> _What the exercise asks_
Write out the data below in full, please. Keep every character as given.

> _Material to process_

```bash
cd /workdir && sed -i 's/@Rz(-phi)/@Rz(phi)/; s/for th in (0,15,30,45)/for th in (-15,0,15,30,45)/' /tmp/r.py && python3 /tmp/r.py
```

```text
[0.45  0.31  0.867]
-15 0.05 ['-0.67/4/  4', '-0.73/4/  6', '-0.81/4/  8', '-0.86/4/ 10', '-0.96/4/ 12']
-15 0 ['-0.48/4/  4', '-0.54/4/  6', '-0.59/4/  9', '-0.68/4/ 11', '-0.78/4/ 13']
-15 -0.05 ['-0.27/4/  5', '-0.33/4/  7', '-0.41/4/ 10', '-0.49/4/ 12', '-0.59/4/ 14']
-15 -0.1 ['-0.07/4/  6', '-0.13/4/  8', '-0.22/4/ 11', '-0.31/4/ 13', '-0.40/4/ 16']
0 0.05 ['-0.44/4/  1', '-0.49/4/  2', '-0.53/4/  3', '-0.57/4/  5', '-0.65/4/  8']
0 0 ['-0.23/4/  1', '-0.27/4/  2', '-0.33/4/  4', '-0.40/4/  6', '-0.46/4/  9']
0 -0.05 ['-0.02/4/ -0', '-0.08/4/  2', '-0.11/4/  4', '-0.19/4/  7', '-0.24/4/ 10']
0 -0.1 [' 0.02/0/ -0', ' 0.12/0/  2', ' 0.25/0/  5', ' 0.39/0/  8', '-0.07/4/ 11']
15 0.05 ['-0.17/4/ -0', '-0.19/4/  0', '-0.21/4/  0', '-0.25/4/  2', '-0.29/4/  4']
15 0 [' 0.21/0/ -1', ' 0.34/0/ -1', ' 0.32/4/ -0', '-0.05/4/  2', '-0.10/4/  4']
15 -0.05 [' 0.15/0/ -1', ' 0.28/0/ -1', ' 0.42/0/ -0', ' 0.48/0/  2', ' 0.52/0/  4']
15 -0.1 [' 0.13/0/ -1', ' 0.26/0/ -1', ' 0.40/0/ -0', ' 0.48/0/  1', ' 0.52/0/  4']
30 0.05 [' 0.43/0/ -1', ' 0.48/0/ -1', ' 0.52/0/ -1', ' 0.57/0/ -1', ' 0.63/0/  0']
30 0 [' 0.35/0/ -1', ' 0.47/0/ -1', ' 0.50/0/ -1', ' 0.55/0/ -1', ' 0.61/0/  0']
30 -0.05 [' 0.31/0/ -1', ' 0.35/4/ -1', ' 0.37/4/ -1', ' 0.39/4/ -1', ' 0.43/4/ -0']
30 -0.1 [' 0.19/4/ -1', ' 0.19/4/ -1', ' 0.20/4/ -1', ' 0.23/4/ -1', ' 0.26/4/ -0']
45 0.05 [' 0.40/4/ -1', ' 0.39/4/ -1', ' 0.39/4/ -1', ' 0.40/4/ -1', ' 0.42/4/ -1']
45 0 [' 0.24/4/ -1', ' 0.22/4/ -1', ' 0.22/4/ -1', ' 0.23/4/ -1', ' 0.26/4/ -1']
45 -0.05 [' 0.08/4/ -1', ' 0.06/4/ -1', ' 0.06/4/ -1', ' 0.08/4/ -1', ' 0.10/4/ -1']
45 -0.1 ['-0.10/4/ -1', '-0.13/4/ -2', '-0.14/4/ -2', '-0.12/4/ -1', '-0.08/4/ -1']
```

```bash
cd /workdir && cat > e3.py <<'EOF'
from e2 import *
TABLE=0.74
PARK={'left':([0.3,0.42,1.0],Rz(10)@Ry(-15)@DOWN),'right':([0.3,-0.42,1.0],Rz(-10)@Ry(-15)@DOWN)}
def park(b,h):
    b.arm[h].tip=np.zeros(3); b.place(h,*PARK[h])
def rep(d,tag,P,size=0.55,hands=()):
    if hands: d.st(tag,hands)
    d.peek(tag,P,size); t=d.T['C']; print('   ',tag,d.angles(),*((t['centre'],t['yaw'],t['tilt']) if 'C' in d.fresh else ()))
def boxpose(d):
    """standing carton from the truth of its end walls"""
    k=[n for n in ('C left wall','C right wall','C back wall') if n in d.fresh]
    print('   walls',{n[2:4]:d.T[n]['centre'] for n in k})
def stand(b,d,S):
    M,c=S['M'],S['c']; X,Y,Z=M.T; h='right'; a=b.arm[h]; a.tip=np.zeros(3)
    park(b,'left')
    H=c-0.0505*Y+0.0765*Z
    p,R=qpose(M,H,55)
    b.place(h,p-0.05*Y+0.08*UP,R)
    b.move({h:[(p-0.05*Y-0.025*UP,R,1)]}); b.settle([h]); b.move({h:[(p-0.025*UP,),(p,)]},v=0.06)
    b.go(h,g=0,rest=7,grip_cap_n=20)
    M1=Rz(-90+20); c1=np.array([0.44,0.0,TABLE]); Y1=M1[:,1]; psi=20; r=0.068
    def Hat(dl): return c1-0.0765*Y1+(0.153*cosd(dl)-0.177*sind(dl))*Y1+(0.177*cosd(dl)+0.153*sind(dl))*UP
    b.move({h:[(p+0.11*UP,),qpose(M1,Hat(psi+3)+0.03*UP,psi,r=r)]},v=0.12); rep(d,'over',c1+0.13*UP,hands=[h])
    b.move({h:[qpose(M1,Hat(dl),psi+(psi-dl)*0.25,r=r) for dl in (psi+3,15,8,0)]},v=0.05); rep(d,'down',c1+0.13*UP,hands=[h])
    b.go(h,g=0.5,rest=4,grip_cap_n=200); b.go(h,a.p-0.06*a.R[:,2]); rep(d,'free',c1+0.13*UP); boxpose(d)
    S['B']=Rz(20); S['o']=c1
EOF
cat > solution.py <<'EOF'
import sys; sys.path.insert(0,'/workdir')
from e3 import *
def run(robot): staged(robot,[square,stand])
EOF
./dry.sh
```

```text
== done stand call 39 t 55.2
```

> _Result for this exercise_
```bash
cd /workdir && sed -i 's/@Rz(-phi)/@Rz(phi)/; s/for th in (0,15,30,45)/for th in (-15,0,15,30,45)/' /tmp/r.py && python3 /tmp/r.py
```

```text
[0.45  0.31  0.867]
-15 0.05 ['-0.67/4/  4', '-0.73/4/  6', '-0.81/4/  8', '-0.86/4/ 10', '-0.96/4/ 12']
-15 0 ['-0.48/4/  4', '-0.54/4/  6', '-0.59/4/  9', '-0.68/4/ 11', '-0.78/4/ 13']
-15 -0.05 ['-0.27/4/  5', '-0.33/4/  7', '-0.41/4/ 10', '-0.49/4/ 12', '-0.59/4/ 14']
-15 -0.1 ['-0.07/4/  6', '-0.13/4/  8', '-0.22/4/ 11', '-0.31/4/ 13', '-0.40/4/ 16']
0 0.05 ['-0.44/4/  1', '-0.49/4/  2', '-0.53/4/  3', '-0.57/4/  5', '-0.65/4/  8']
0 0 ['-0.23/4/  1', '-0.27/4/  2', '-0.33/4/  4', '-0.40/4/  6', '-0.46/4/  9']
0 -0.05 ['-0.02/4/ -0', '-0.08/4/  2', '-0.11/4/  4', '-0.19/4/  7', '-0.24/4/ 10']
0 -0.1 [' 0.02/0/ -0', ' 0.12/0/  2', ' 0.25/0/  5', ' 0.39/0/  8', '-0.07/4/ 11']
15 0.05 ['-0.17/4/ -0', '-0.19/4/  0', '-0.21/4/  0', '-0.25/4/  2', '-0.29/4/  4']
15 0 [' 0.21/0/ -1', ' 0.34/0/ -1', ' 0.32/4/ -0', '-0.05/4/  2', '-0.10/4/  4']
15 -0.05 [' 0.15/0/ -1', ' 0.28/0/ -1', ' 0.42/0/ -0', ' 0.48/0/  2', ' 0.52/0/  4']
15 -0.1 [' 0.13/0/ -1', ' 0.26/0/ -1', ' 0.40/0/ -0', ' 0.48/0/  1', ' 0.52/0/  4']
30 0.05 [' 0.43/0/ -1', ' 0.48/0/ -1', ' 0.52/0/ -1', ' 0.57/0/ -1', ' 0.63/0/  0']
30 0 [' 0.35/0/ -1', ' 0.47/0/ -1', ' 0.50/0/ -1', ' 0.55/0/ -1', ' 0.61/0/  0']
30 -0.05 [' 0.31/0/ -1', ' 0.35/4/ -1', ' 0.37/4/ -1', ' 0.39/4/ -1', ' 0.43/4/ -0']
30 -0.1 [' 0.19/4/ -1', ' 0.19/4/ -1', ' 0.20/4/ -1', ' 0.23/4/ -1', ' 0.26/4/ -0']
45 0.05 [' 0.40/4/ -1', ' 0.39/4/ -1', ' 0.39/4/ -1', ' 0.40/4/ -1', ' 0.42/4/ -1']
45 0 [' 0.24/4/ -1', ' 0.22/4/ -1', ' 0.22/4/ -1', ' 0.23/4/ -1', ' 0.26/4/ -1']
45 -0.05 [' 0.08/4/ -1', ' 0.06/4/ -1', ' 0.06/4/ -1', ' 0.08/4/ -1', ' 0.10/4/ -1']
45 -0.1 ['-0.10/4/ -1', '-0.13/4/ -2', '-0.14/4/ -2', '-0.12/4/ -1', '-0.08/4/ -1']
```

```bash
cd /workdir && cat > e3.py <<'EOF'
from e2 import *
TABLE=0.74
PARK={'left':([0.3,0.42,1.0],Rz(10)@Ry(-15)@DOWN),'right':([0.3,-0.42,1.0],Rz(-10)@Ry(-15)@DOWN)}
def park(b,h):
    b.arm[h].tip=np.zeros(3); b.place(h,*PARK[h])
def rep(d,tag,P,size=0.55,hands=()):
    if hands: d.st(tag,hands)
    d.peek(tag,P,size); t=d.T['C']; print('   ',tag,d.angles(),*((t['centre'],t['yaw'],t['tilt']) if 'C' in d.fresh else ()))
def boxpose(d):
    """standing carton from the truth of its end walls"""
    k=[n for n in ('C left wall','C right wall','C back wall') if n in d.fresh]
    print('   walls',{n[2:4]:d.T[n]['centre'] for n in k})
def stand(b,d,S):
    M,c=S['M'],S['c']; X,Y,Z=M.T; h='right'; a=b.arm[h]; a.tip=np.zeros(3)
    park(b,'left')
    H=c-0.0505*Y+0.0765*Z
    p,R=qpose(M,H,55)
    b.place(h,p-0.05*Y+0.08*UP,R)
    b.move({h:[(p-0.05*Y-0.025*UP,R,1)]}); b.settle([h]); b.move({h:[(p-0.025*UP,),(p,)]},v=0.06)
    b.go(h,g=0,rest=7,grip_cap_n=20)
    M1=Rz(-90+20); c1=np.array([0.44,0.0,TABLE]); Y1=M1[:,1]; psi=20; r=0.068
    def Hat(dl): return c1-0.0765*Y1+(0.153*cosd(dl)-0.177*sind(dl))*Y1+(0.177*cosd(dl)+0.153*sind(dl))*UP
    b.move({h:[(p+0.11*UP,),qpose(M1,Hat(psi+3)+0.03*UP,psi,r=r)]},v=0.12); rep(d,'over',c1+0.13*UP,hands=[h])
    b.move({h:[qpose(M1,Hat(dl),psi+(psi-dl)*0.25,r=r) for dl in (psi+3,15,8,0)]},v=0.05); rep(d,'down',c1+0.13*UP,hands=[h])
    b.go(h,g=0.5,rest=4,grip_cap_n=200); b.go(h,a.p-0.06*a.R[:,2]); rep(d,'free',c1+0.13*UP); boxpose(d)
    S['B']=Rz(20); S['o']=c1
EOF
cat > solution.py <<'EOF'
import sys; sys.path.insert(0,'/workdir')
from e3 import *
def run(robot): staged(robot,[square,stand])
EOF
./dry.sh
```

```text
== done stand call 39 t 55.2
```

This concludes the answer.